I was the quiet, cerebral bookworm type who preferred those spaces inhabited by women. In stark contrast, he was excitable and aggressive—boisterous at times—and preferred those spaces inhabited by men.
I spent my free moments inside, quietly reading and writing in a corner as I enjoyed the polite conversation and company of my grandmother, my mother and my aunts. He, on the other hand, spent his days outside with my dad and my uncles, talking loudly and rudely and measuring his strength and manhood against others.
And while I almost rarely got in trouble, trouble was his middle name. He stayed into something. In fact, several times he was whipped or punished for something I had done. Even when I attempted to step in and own up to whatever he was on the hook for, no one would even believe me. And they thought of me as even more noble for attempting to stand up for my brother.
When we went off to college at about the same time, he decided within the first year or year and a half that college was not for him. He wanted to get paid and get paid right away. And eight years or so later when I finally finished and was overjoyed to get an appointment which paid me a little over half the amount I owed in student loans per year, everyone overlooked that he was a self-made man, a legitimate entrepreneur earning well over six figures. My family celebrated with a party; my brother was but a footnote on the program.You would probably think that there would be bad blood between us. But have always been close. Very close. I once tried to apologize to him. I wanted him to know that I saw what was going on, and I did not think it was fair even if it was out of my hands. But he just shook his head. He explained to me that he knew since we were little that I couldn’t take whippings because I couldn’t stand the pain. But he, on the other hand, did not mind the pain. He told me that I was always too sensitive, that I never could stand harsh criticism. He, on the other hand, did not care.
I think we both realized long ago that like it or not, within the social dynamics of our family, our roles and the manner in which we were perceived were inextricably linked; we were defined each through the other. I was what I was perceived to be only because of what he was perceived not to be. My light shone so brightly only because others refused to see the brilliance of his.
All of that is real touching, Max, but what are you getting at? What are you trying to say?
Well, I said all of that just to say this.

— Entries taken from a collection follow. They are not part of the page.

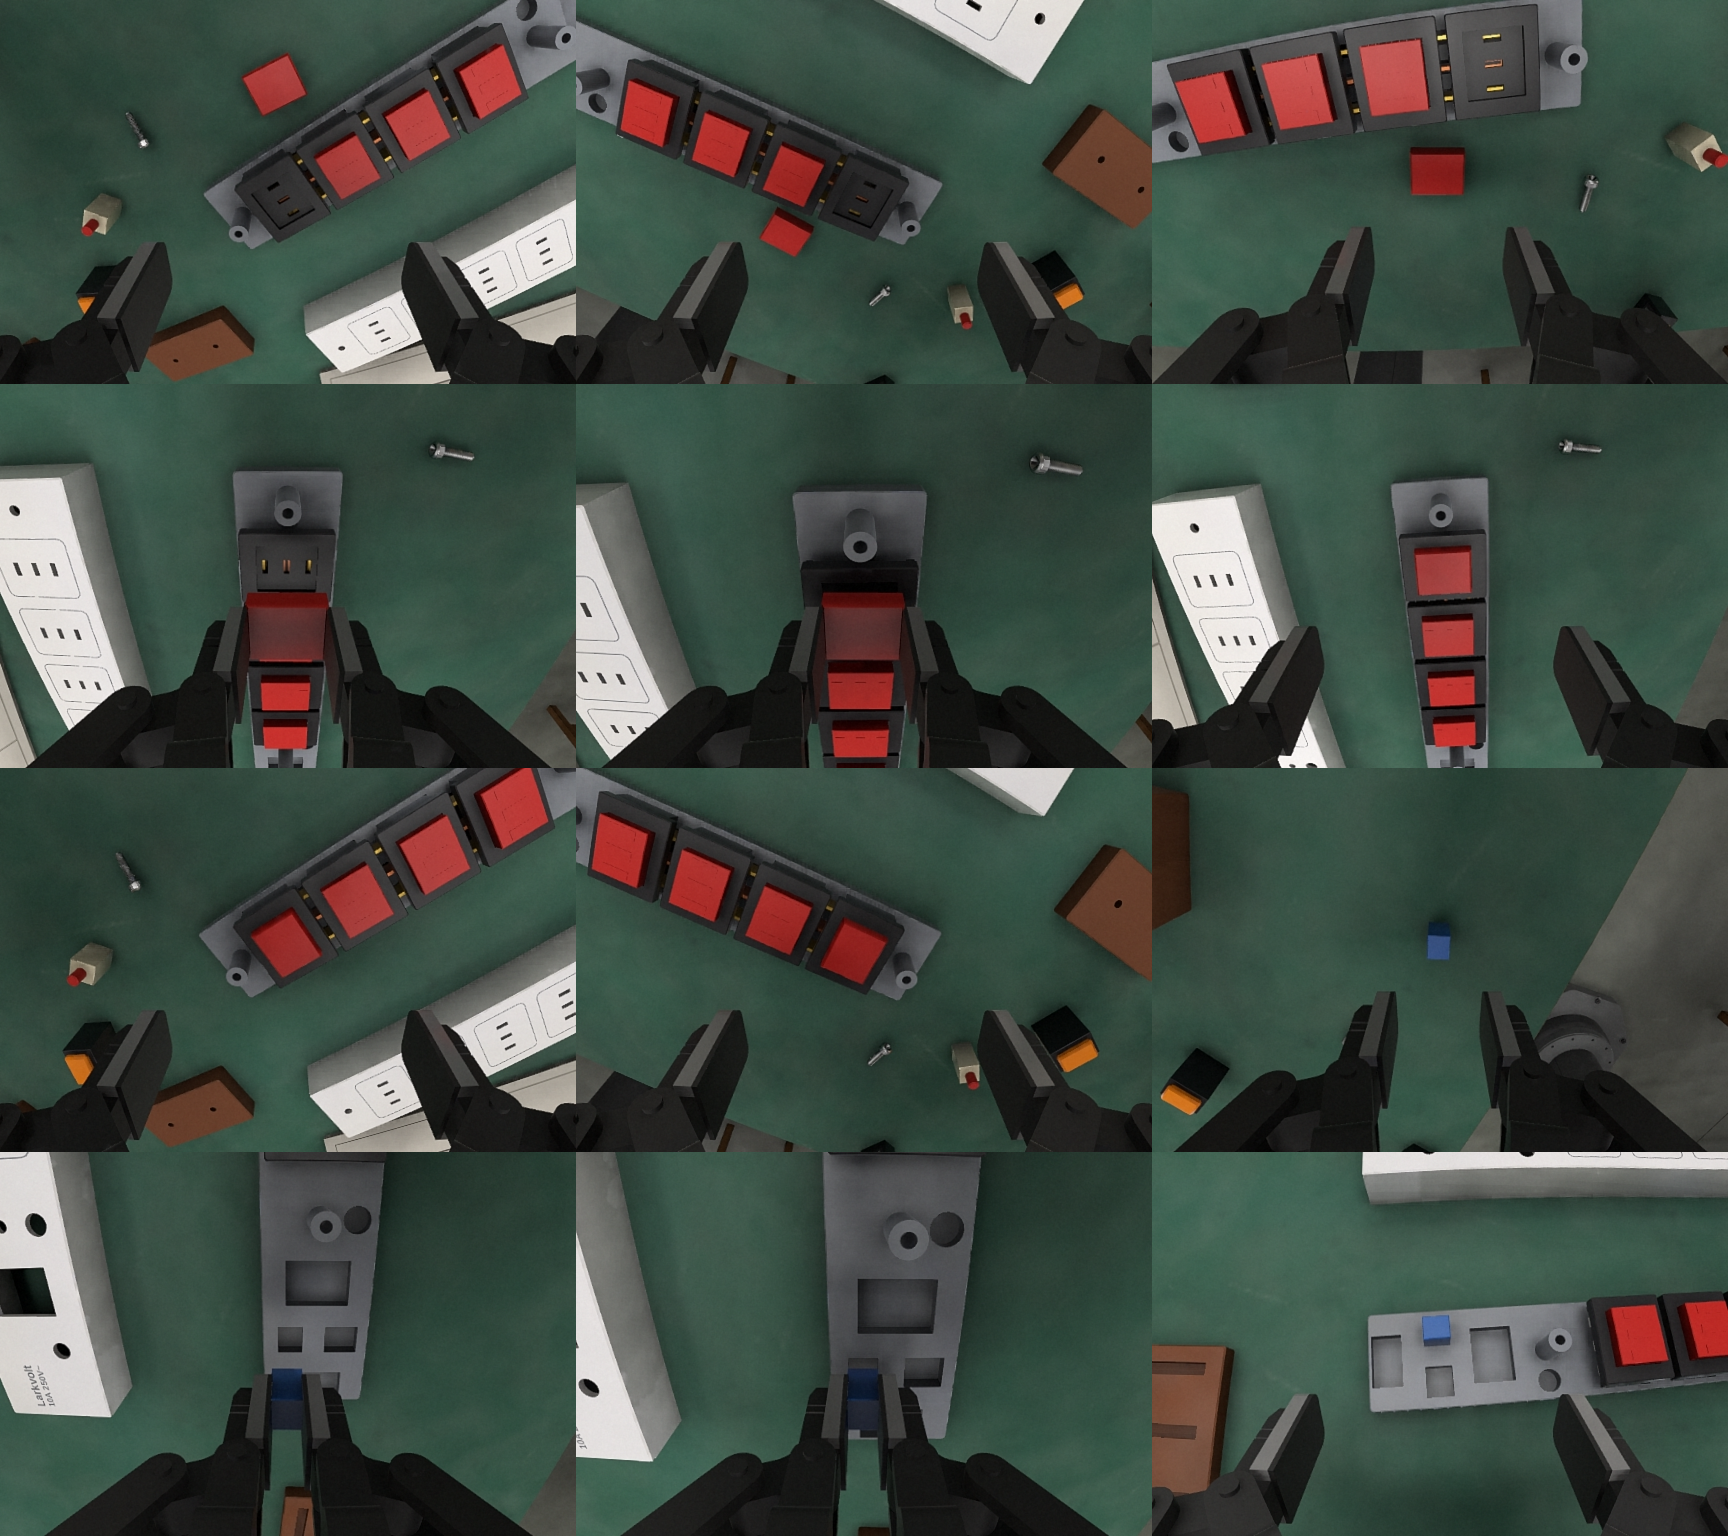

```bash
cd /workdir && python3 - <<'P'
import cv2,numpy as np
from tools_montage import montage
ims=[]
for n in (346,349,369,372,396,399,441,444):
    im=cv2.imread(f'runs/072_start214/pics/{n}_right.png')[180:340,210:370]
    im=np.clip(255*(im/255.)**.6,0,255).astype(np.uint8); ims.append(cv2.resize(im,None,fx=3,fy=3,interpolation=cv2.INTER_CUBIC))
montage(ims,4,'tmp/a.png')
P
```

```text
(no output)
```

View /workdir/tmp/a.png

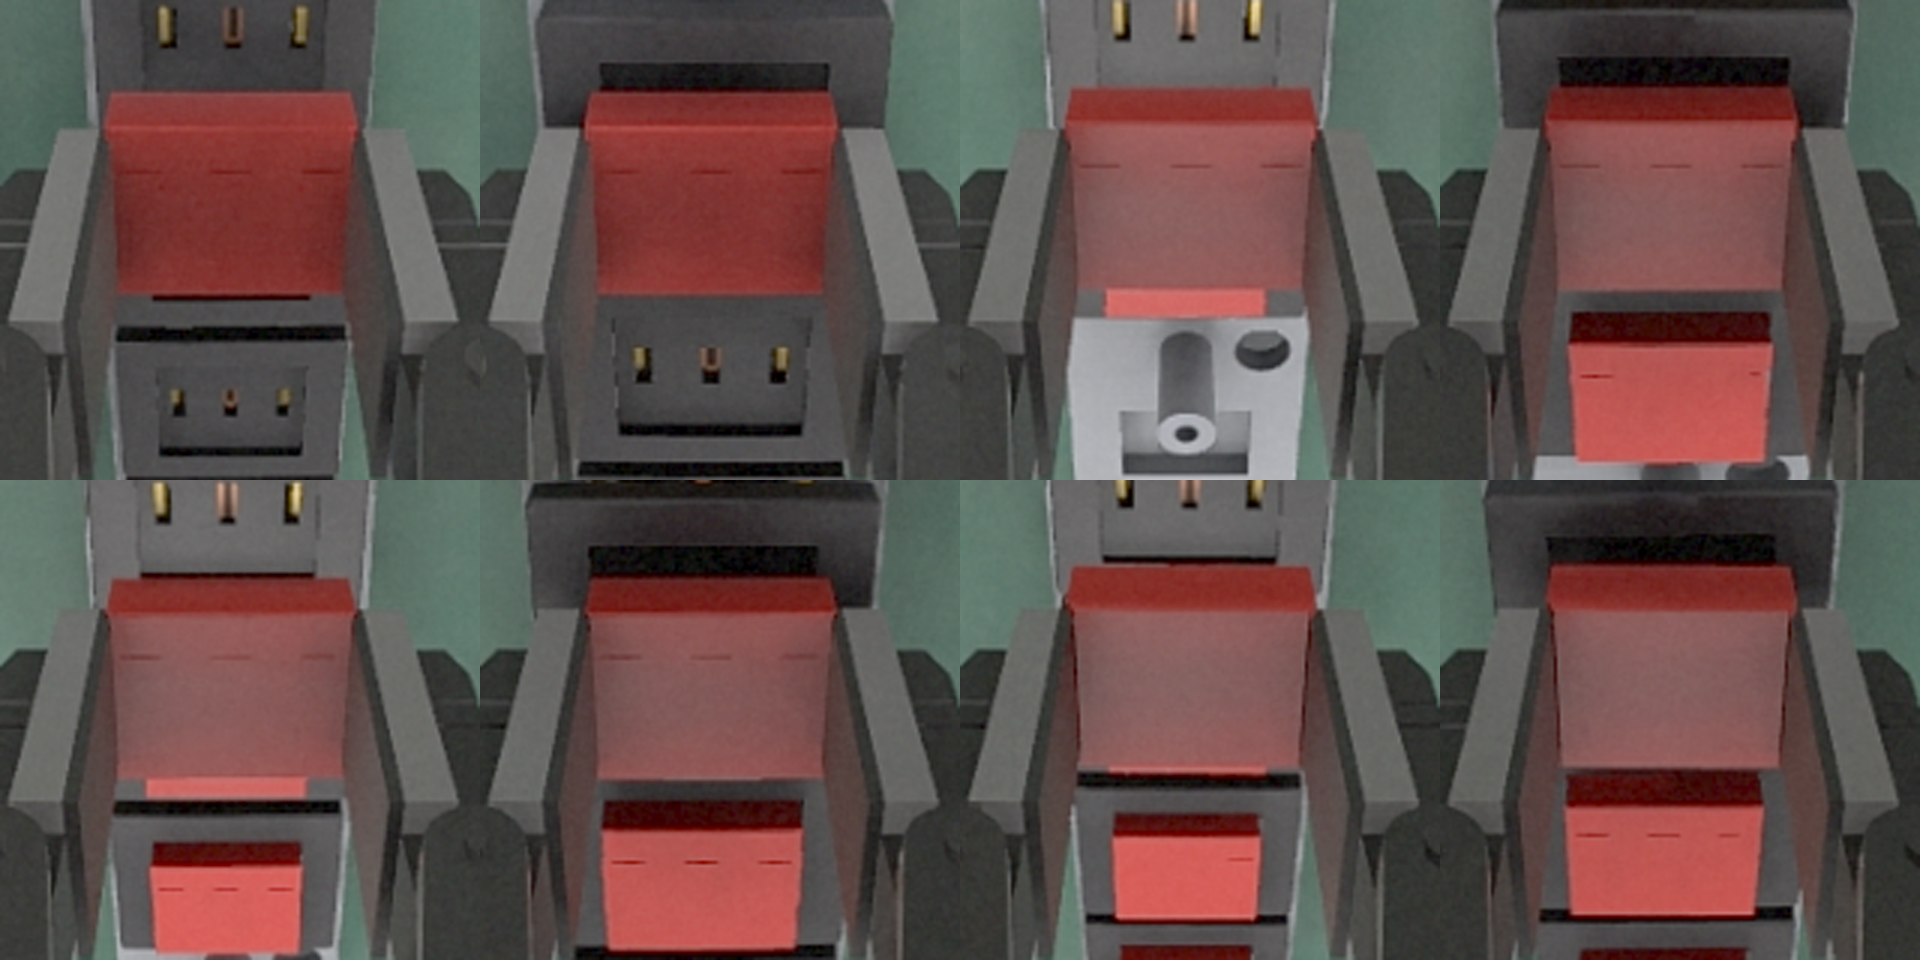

Since I have been a part of the black blogosphere, and especially in the days following the BET Music Awards, we have been a little hard on—how do I say this?—our less cultured brethren and cousins. When it comes to pointing out and ridiculing coon-ish behavior, we don’t miss a trick. I have at least two sites in my blog roll at this very time, the very purpose of which are to root out and ridicule coonery.
Don’t get me wrong. My purpose is not to admonish any one person or any one blog or any group of persons. I just want to make a point. And notice that I use we so as to implicate myself.
But the question becomes, is our ridicule meant to solve a problem or provide remedy for inappropriate behavior? Or is our ridicule meant to make us feel better about ourselves? To make us feel more comfortable about our stations in life?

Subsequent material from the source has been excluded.